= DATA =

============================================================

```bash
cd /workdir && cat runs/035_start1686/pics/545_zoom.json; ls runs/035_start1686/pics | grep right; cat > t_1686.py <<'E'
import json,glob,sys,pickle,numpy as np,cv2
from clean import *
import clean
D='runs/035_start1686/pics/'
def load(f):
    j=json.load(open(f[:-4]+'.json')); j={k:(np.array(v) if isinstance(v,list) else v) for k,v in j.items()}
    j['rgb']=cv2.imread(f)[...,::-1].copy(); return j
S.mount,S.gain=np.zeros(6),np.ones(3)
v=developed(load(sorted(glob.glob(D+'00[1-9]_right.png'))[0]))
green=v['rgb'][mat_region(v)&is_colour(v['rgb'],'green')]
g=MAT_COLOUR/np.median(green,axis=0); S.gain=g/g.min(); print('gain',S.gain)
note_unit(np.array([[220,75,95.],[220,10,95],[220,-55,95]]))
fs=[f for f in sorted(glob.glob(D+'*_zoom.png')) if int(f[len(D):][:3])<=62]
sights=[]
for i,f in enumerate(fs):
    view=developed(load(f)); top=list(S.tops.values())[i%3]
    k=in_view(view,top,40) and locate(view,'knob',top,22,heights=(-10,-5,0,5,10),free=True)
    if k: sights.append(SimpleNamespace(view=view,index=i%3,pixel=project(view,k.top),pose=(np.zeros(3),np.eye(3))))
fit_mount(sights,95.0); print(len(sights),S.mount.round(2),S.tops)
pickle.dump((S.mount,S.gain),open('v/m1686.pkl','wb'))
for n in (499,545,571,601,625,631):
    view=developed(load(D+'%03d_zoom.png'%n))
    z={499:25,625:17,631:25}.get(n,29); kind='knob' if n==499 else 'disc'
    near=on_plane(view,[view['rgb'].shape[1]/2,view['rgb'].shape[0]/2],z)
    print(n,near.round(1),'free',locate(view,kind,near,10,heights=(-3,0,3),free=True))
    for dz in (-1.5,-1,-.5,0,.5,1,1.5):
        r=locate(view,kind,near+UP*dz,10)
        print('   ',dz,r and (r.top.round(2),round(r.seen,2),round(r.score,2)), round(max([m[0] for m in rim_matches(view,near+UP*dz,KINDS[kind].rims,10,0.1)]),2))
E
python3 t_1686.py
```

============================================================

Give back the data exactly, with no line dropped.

```bash
cd /workdir && cat runs/035_start1686/pics/545_zoom.json; ls runs/035_start1686/pics | grep right; cat > t_1686.py <<'E'
import json,glob,sys,pickle,numpy as np,cv2
from clean import *
import clean
D='runs/035_start1686/pics/'
def load(f):
    j=json.load(open(f[:-4]+'.json')); j={k:(np.array(v) if isinstance(v,list) else v) for k,v in j.items()}
    j['rgb']=cv2.imread(f)[...,::-1].copy(); return j
S.mount,S.gain=np.zeros(6),np.ones(3)
v=developed(load(sorted(glob.glob(D+'00[1-9]_right.png'))[0]))
green=v['rgb'][mat_region(v)&is_colour(v['rgb'],'green')]
g=MAT_COLOUR/np.median(green,axis=0); S.gain=g/g.min(); print('gain',S.gain)
note_unit(np.array([[220,75,95.],[220,10,95],[220,-55,95]]))
fs=[f for f in sorted(glob.glob(D+'*_zoom.png')) if int(f[len(D):][:3])<=62]
sights=[]
for i,f in enumerate(fs):
    view=developed(load(f)); top=list(S.tops.values())[i%3]
    k=in_view(view,top,40) and locate(view,'knob',top,22,heights=(-10,-5,0,5,10),free=True)
    if k: sights.append(SimpleNamespace(view=view,index=i%3,pixel=project(view,k.top),pose=(np.zeros(3),np.eye(3))))
fit_mount(sights,95.0); print(len(sights),S.mount.round(2),S.tops)
pickle.dump((S.mount,S.gain),open('v/m1686.pkl','wb'))
for n in (499,545,571,601,625,631):
    view=developed(load(D+'%03d_zoom.png'%n))
    z={499:25,625:17,631:25}.get(n,29); kind='knob' if n==499 else 'disc'
    near=on_plane(view,[view['rgb'].shape[1]/2,view['rgb'].shape[0]/2],z)
    print(n,near.round(1),'free',locate(view,kind,near,10,heights=(-3,0,3),free=True))
    for dz in (-1.5,-1,-.5,0,.5,1,1.5):
        r=locate(view,kind,near+UP*dz,10)
        print('   ',dz,r and (r.top.round(2),round(r.seen,2),round(r.score,2)), round(max([m[0] for m in rim_matches(view,near+UP*dz,KINDS[kind].rims,10,0.1)]),2))
E
python3 t_1686.py
```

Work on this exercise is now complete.